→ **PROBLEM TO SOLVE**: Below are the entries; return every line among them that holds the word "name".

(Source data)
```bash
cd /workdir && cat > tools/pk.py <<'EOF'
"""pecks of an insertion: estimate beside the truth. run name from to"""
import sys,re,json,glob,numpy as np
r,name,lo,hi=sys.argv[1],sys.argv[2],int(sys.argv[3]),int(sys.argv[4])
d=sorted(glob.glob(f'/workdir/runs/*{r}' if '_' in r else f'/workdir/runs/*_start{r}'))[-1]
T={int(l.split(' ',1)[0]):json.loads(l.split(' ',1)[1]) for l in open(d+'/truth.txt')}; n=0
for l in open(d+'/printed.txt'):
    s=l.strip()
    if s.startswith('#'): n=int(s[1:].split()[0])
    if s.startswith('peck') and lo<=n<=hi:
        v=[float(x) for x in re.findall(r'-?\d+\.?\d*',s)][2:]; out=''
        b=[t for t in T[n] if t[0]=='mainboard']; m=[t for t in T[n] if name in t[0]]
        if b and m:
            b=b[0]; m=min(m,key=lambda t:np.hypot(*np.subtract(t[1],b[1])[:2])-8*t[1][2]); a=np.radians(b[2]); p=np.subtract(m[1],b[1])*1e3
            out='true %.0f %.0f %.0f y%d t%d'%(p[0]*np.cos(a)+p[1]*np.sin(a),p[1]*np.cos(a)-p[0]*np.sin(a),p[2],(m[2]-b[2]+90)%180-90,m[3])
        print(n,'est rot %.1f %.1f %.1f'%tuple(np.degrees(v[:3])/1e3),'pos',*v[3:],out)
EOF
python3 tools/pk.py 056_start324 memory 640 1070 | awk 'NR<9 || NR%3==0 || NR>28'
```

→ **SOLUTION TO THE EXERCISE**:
"""pecks of an insertion: estimate beside the truth. run name from to"""
r,name,lo,hi=sys.argv[1],sys.argv[2],int(sys.argv[3]),int(sys.argv[4])
        b=[t for t in T[n] if t[0]=='mainboard']; m=[t for t in T[n] if name in t[0]]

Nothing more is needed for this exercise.